Escapees in European Aquaculture Development of an Escape proof Net Especially for Cod Bass and Bream Fish Farming

Technology which was initially developed for salmon farming purposes is currently used for intensive farming of species such as seabass, seabream and cod. However, these fish are more aggressive towards catching nets, causing damages and holes that result in escapees and loss of fish stock. Apart from decrease in competitiveness for small and medium enterprises (SMEs) operating in aquaculture sector, escapees represent a threat to ecology and biodiversity due to potential disease transfer and genetic impacts to wild fish population.
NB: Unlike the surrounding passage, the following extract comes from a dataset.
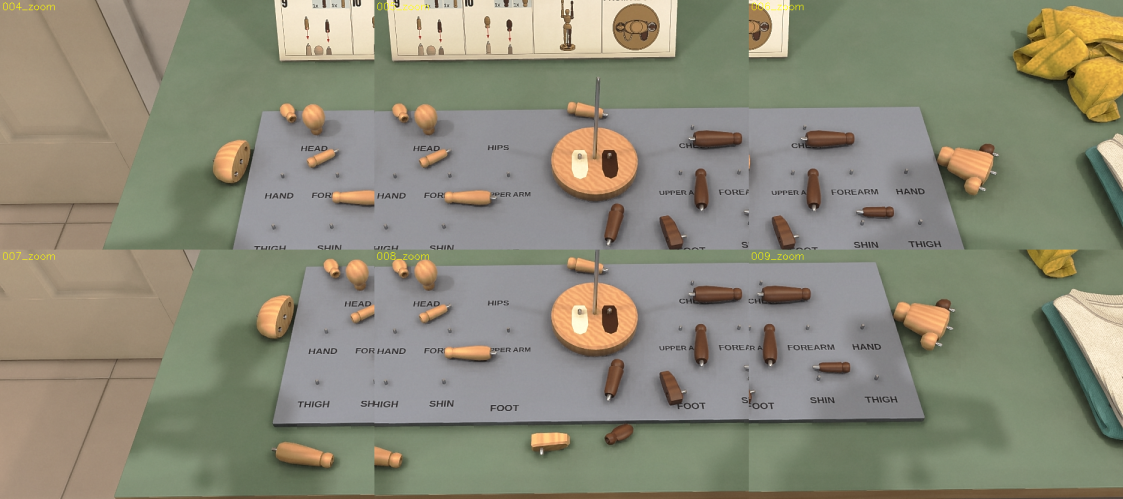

In order to overcome this threat, the ESCAPEPROOFNET project aimed to develop a sea cage net system suitable for farming of typical net aggressive fish species which were exploited by the European fish farming industry. As a result, a cost-effective polyolefin net filament was designed with adequate physical characteristics, anti-bite and antifouling properties. In addition, existing net manufacturing techniques were modified for optimal exploitation of materials and employed to produce a net with improved configuration, strength and durability and low operational costs.

Extensive examination of target species behaviour and weaving technology was necessary towards achieving the project objectives. Moreover, a methodology for successful implementation of the innovations was developed, in order to optimise a single net system which reduced escapees to less than 0.50 % compared to conventional cages.

The project experienced delays due to the need to incorporate remarks on the utilised materials and applied methods, as well as due to imponderables which delayed production. The required improvements were related to the development of biocide-free solutions, as well as to the material surface properties so as to minimise fouling on the new filaments for cage nets. The changes addressed sufficiently the environmental and regulatory issues that arose through the project elaboration; however they rendered impossible the construction and evaluation of a full-scale prototype within the available time frame. Validation was thus performed using framed net samples. Nevertheless, ESCAPEPROOFNET was successfully completed and all the initial objectives were achieved.

Firstly, a study on fish species behaviour and biofouling was made based on literature and experience in order to define specific net requirements. The diversity and intensity of biofouling was site specific, depending on season, geographic location and local environmental conditions. It greatly reduced the efficiency of materials and equipment, while commercialisation of biofouled produce, such as shellfish, was greatly affected due to aesthetic and toxic impacts. The associated costs were potentially significant. Thus, conventional and innovative antifouling strategies were examined, like mechanical cleaning, biocidal or silicon coatings, alternative cage designs and biological control using grazers.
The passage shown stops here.